Na 3ª Turma, o relator do caso, desembargador federal Fernando Quadros da Silva, manteve o entendimento. “A alteração de regime jurídico equivaleria à situação de extinção do contrato de trabalho, prevista no inciso I do referido dispositivo legal, merecendo, portanto, o mesmo tratamento jurídico. Aplicável, assim, a Súmula 178/TFR: ‘Resolvido o contrato de trabalho com a transferência do servidor do regime da CLT para o estatutário, em decorrência de lei, assiste-lhe o direito de movimentar a conta do FGTS”.

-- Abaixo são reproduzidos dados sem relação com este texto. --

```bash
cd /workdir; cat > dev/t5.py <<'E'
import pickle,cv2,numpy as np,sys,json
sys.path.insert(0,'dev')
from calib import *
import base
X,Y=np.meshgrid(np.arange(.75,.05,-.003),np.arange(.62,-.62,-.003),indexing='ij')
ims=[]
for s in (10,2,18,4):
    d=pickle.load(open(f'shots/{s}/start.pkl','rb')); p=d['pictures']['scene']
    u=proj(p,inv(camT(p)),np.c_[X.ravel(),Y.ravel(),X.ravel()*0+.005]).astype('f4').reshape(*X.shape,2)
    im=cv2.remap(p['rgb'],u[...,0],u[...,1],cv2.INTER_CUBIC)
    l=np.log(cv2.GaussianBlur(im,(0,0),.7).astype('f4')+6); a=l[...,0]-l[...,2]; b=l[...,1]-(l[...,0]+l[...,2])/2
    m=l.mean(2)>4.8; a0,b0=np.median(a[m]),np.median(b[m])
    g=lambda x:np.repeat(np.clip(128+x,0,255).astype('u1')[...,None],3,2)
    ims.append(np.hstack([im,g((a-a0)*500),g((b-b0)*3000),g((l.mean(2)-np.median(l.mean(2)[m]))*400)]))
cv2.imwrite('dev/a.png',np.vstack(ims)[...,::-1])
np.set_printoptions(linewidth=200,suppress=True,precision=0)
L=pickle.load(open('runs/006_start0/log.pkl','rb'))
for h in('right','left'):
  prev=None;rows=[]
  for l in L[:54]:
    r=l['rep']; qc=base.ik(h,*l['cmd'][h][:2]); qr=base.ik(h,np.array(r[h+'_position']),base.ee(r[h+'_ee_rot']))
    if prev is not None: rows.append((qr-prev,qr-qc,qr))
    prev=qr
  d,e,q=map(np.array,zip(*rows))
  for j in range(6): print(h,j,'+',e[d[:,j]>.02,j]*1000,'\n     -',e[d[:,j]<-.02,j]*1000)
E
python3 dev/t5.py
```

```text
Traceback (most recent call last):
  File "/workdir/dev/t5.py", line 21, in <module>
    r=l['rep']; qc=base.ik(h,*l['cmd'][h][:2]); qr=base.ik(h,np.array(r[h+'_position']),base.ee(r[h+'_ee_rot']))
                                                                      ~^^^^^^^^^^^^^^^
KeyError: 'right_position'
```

Processo: 5001480-48.2016.4.04.7006/TRF

Fonte: Tribunal Regional Federal da 4ª Região (TRF4)

Ementa:

ADMINISTRATIVO. MANDADO DE SEGURANÇA. LEVANTAMENTO DE VALORES DEPOSITADOS NA CONTA VINCULADA DO FGTS. MUDANÇA DE REGIME DE TRABALHO. POSSIBILIDADE. 1. O STJ pacificou o entendimento no sentido de ser possível o levantamento do saldo da conta vinculada do FGTS na hipótese de alteração, em decorrência de lei, do regime jurídico celetista para estatutário, sem que isso implique ofensa ao art. 20 da Lei 8.036/1990. 2. A alteração de regime jurídico equivaleria à situação de extinção do contrato de trabalho, prevista no inciso I do referido dispositivo legal, merecendo, portanto, o mesmo tratamento jurídico. Aplicável, assim, a Súmula 178/TFR: ‘Resolvido o contrato de trabalho com a transferência do servidor do regime da CLT para o estatutário, em decorrência de lei, assiste-lhe o direito de movimentar a conta vinculação do FGTS’. (TRF4 – REMESSA NECESSÁRIA CÍVEL Nº 5001480-48.2016.4.04.7006/PR, RELATOR: FERNANDO QUADROS DA SILVA, PARTE AUTORA: RONALDO ADRIANO DERBLI, ADVOGADO: MATHEUS SEGA FILHO, PARTE RÉ : CAIXA ECONÔMICA FEDERAL – CEF; MPF : MINISTÉRIO PÚBLICO FEDERAL, Data do Julgamento: 11 de outubro de 2016).